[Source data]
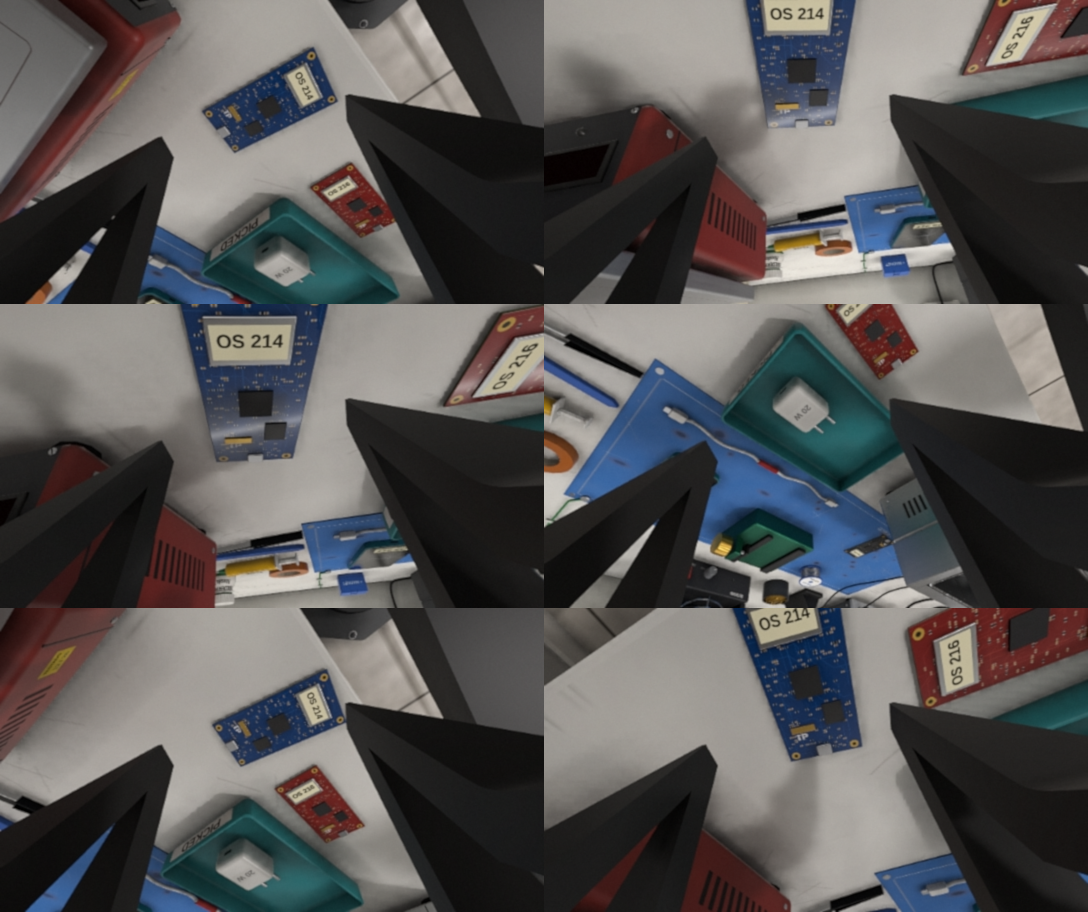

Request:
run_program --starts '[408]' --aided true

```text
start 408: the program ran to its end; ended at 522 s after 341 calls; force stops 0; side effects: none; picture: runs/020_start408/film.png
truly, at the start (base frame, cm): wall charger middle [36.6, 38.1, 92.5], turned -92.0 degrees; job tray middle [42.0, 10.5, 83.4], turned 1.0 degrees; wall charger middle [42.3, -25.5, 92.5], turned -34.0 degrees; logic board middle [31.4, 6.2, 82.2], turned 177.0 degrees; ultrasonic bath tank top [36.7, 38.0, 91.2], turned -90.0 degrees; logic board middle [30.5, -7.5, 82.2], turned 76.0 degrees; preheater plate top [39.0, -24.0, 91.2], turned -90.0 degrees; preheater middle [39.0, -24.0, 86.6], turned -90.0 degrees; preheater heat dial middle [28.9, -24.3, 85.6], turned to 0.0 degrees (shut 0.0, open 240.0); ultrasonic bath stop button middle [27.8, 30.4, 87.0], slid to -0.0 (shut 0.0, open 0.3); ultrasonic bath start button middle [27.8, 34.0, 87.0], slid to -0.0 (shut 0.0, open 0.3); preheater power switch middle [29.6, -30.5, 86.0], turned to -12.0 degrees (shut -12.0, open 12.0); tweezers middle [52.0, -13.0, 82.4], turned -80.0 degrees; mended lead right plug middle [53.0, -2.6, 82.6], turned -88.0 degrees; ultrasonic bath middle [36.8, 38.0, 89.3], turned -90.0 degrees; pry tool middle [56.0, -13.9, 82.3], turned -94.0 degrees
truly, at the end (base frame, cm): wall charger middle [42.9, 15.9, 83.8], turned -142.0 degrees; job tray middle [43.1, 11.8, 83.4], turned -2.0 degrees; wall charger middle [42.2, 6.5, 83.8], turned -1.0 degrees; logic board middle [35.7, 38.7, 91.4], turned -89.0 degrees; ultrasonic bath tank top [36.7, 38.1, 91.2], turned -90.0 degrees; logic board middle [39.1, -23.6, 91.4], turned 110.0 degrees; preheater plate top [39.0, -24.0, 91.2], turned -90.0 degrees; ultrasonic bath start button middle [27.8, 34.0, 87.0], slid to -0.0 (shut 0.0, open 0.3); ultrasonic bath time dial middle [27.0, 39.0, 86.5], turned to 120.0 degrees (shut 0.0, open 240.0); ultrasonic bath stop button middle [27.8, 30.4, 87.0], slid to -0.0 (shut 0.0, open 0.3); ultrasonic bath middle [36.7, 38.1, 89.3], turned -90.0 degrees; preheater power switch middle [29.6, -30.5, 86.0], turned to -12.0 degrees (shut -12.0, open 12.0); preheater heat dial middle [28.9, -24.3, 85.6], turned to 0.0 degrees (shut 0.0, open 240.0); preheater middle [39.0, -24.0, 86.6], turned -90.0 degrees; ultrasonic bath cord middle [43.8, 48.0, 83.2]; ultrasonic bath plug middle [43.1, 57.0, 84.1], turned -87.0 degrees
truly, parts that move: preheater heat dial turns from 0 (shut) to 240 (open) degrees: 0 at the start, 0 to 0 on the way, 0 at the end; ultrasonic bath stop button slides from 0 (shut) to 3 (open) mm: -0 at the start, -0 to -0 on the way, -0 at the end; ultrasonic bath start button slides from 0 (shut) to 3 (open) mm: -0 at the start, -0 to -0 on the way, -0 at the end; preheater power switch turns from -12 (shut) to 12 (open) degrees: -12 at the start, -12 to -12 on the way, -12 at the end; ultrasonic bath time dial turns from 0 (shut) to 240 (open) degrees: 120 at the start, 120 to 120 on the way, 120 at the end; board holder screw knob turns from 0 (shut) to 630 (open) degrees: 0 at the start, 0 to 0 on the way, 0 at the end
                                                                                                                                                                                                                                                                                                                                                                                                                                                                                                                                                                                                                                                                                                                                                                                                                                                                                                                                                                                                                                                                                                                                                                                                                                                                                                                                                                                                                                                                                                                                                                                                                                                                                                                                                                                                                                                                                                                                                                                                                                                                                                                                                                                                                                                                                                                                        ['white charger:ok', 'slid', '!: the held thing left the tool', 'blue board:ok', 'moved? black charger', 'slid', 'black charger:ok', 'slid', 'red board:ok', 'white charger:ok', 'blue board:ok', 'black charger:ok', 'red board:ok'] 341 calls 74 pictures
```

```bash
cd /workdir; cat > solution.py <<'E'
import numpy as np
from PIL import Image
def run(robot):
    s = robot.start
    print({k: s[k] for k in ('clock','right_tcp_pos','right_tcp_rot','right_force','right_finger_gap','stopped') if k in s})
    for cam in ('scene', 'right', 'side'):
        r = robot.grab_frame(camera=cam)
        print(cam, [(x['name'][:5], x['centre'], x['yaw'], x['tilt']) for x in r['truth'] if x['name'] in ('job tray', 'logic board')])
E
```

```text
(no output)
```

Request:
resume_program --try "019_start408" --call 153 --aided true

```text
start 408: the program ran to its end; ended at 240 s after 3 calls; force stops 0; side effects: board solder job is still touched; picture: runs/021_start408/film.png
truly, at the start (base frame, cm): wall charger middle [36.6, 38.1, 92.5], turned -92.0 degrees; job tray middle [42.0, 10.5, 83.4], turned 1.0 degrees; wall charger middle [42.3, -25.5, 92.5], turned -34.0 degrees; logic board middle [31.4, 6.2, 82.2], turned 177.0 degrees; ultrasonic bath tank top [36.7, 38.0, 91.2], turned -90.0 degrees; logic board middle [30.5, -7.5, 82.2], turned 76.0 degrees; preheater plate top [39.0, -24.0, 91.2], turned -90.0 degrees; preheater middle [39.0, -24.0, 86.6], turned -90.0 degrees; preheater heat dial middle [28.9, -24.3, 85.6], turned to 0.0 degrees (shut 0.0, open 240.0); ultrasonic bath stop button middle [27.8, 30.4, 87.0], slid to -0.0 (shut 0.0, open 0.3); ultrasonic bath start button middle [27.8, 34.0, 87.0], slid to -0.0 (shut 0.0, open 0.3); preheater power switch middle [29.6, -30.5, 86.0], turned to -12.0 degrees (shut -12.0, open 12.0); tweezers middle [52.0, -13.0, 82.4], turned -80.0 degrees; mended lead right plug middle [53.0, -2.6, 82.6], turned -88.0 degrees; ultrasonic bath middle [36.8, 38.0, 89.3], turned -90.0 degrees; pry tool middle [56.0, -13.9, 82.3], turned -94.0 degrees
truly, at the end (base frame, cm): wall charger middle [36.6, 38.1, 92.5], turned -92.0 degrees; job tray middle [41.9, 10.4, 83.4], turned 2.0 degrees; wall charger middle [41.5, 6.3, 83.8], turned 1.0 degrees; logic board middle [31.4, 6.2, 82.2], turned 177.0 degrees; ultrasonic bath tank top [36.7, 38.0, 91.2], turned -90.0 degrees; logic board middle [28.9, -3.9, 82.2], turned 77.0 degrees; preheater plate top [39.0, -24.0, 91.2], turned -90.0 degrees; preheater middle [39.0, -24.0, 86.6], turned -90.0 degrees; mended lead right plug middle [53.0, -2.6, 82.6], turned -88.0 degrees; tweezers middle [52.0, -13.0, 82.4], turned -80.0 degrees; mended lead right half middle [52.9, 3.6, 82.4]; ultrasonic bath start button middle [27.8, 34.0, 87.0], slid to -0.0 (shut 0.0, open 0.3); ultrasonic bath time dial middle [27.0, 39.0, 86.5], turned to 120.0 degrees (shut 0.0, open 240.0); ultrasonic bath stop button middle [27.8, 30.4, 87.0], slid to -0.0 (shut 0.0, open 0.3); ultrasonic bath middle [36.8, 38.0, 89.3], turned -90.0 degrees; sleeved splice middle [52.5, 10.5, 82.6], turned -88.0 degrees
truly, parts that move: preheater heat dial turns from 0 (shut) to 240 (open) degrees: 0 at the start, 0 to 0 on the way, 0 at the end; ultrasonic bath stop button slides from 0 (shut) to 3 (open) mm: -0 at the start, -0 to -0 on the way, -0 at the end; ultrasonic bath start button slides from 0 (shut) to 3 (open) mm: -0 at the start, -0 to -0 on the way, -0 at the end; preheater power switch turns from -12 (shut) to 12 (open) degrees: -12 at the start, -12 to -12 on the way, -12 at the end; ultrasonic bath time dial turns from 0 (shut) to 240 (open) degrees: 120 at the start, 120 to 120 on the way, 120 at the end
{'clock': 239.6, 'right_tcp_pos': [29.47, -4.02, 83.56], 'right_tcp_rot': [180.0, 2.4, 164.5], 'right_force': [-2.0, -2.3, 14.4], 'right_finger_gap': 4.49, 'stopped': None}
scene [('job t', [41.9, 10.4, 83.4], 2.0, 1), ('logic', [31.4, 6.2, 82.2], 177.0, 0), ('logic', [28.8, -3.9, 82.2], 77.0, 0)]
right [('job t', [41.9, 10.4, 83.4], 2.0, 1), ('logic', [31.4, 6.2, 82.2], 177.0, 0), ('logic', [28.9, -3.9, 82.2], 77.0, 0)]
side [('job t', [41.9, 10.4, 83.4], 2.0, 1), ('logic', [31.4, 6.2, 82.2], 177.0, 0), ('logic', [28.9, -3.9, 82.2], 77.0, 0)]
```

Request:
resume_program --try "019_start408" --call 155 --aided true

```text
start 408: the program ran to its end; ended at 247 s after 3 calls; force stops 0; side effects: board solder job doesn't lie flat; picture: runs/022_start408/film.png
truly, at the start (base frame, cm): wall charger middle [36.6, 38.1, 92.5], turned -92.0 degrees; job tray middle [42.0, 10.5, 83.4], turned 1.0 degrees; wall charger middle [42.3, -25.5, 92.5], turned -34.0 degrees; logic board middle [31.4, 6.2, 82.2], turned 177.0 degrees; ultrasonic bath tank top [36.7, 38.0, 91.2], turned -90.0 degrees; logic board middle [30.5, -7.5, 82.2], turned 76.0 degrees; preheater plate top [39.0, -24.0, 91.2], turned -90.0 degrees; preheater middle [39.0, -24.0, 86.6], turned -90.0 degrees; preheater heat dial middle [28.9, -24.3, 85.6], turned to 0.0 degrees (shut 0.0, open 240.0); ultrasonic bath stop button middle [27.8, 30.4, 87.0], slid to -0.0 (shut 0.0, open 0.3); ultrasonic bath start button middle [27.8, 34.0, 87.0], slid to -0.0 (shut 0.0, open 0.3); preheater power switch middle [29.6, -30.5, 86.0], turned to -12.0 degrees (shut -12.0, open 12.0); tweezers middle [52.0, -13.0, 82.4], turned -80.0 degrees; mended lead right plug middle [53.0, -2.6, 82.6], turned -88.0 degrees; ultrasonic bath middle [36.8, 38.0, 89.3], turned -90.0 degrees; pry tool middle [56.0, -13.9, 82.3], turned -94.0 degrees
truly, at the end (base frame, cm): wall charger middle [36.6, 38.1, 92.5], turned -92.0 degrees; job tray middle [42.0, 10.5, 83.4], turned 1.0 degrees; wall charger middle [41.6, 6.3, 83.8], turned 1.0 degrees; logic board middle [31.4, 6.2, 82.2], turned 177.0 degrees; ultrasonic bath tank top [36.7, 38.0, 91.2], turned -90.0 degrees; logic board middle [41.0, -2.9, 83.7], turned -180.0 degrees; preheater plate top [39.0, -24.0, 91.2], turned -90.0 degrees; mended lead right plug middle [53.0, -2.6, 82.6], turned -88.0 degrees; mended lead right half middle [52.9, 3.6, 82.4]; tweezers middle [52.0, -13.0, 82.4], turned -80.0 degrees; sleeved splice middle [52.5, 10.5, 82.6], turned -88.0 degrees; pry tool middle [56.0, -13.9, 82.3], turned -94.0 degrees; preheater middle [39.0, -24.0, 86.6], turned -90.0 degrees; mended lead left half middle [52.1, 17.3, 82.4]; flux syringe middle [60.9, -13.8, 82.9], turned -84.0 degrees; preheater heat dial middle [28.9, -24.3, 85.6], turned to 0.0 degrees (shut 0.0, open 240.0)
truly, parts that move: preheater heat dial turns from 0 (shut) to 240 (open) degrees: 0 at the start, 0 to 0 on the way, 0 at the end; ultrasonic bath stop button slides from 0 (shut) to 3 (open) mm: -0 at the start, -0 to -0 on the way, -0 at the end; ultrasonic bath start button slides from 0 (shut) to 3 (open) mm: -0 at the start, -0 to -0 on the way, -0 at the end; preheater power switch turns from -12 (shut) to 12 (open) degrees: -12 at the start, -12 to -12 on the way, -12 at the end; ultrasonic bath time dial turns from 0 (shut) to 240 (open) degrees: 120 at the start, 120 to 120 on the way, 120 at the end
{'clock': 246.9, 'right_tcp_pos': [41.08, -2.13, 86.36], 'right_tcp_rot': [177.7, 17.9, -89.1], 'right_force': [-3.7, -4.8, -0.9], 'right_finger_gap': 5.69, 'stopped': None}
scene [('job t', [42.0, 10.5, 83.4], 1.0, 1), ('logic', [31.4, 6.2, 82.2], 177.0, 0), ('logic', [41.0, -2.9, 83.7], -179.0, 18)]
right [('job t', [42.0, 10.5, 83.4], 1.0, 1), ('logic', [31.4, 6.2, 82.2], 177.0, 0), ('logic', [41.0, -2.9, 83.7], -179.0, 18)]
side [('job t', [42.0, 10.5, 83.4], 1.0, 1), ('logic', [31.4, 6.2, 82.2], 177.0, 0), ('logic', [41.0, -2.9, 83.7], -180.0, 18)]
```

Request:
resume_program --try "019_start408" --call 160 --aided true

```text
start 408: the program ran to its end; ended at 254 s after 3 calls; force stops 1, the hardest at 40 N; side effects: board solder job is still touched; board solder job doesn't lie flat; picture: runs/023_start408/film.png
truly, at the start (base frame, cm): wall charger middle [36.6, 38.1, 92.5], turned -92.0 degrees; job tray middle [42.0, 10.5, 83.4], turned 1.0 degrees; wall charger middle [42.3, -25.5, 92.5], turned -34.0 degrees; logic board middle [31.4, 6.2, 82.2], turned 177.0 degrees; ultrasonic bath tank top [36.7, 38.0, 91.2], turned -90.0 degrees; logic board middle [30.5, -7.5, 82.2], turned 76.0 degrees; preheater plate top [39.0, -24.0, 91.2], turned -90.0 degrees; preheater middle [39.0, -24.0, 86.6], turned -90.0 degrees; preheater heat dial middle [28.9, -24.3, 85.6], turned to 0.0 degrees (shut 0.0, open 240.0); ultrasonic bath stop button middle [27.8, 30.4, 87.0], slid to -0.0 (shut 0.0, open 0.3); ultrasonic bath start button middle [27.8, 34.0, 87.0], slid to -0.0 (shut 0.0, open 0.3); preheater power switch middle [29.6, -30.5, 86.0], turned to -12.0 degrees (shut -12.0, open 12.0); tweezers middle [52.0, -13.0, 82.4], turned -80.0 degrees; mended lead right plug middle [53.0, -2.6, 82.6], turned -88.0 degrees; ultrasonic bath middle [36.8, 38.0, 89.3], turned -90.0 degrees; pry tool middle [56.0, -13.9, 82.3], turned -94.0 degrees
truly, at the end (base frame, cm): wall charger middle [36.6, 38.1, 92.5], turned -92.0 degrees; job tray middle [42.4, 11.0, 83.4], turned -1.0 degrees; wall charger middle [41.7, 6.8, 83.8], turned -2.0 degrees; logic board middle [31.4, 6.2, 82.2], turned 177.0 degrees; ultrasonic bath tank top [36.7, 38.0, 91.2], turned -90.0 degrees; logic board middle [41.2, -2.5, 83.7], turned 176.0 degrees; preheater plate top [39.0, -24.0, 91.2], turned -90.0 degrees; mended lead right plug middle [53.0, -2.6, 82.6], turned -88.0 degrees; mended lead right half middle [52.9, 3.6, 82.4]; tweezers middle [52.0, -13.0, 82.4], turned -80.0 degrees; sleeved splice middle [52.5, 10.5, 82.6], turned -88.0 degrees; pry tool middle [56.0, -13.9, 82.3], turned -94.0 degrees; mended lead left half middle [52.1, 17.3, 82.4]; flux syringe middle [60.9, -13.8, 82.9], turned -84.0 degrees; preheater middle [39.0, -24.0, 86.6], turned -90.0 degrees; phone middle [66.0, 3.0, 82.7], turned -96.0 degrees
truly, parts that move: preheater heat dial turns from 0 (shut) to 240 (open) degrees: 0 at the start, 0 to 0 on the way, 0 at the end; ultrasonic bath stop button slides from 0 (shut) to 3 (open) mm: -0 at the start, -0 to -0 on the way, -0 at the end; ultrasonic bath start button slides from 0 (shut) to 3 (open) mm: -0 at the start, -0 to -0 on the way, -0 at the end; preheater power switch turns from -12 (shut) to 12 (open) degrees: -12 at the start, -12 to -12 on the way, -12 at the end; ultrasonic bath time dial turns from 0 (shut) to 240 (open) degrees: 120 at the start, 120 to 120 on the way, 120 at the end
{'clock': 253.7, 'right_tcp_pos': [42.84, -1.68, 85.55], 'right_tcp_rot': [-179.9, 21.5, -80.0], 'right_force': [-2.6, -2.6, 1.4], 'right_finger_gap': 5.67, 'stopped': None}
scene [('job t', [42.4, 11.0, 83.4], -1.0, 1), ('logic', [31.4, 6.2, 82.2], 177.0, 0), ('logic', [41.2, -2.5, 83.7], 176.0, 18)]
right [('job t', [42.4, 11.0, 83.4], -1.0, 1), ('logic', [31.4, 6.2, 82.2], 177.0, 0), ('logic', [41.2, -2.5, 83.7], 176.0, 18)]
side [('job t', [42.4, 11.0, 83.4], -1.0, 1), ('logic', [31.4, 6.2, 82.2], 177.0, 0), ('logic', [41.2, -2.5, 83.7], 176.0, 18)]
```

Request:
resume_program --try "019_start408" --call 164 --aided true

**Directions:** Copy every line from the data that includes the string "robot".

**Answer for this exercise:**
def run(robot):
    s = robot.start
        r = robot.grab_frame(camera=cam)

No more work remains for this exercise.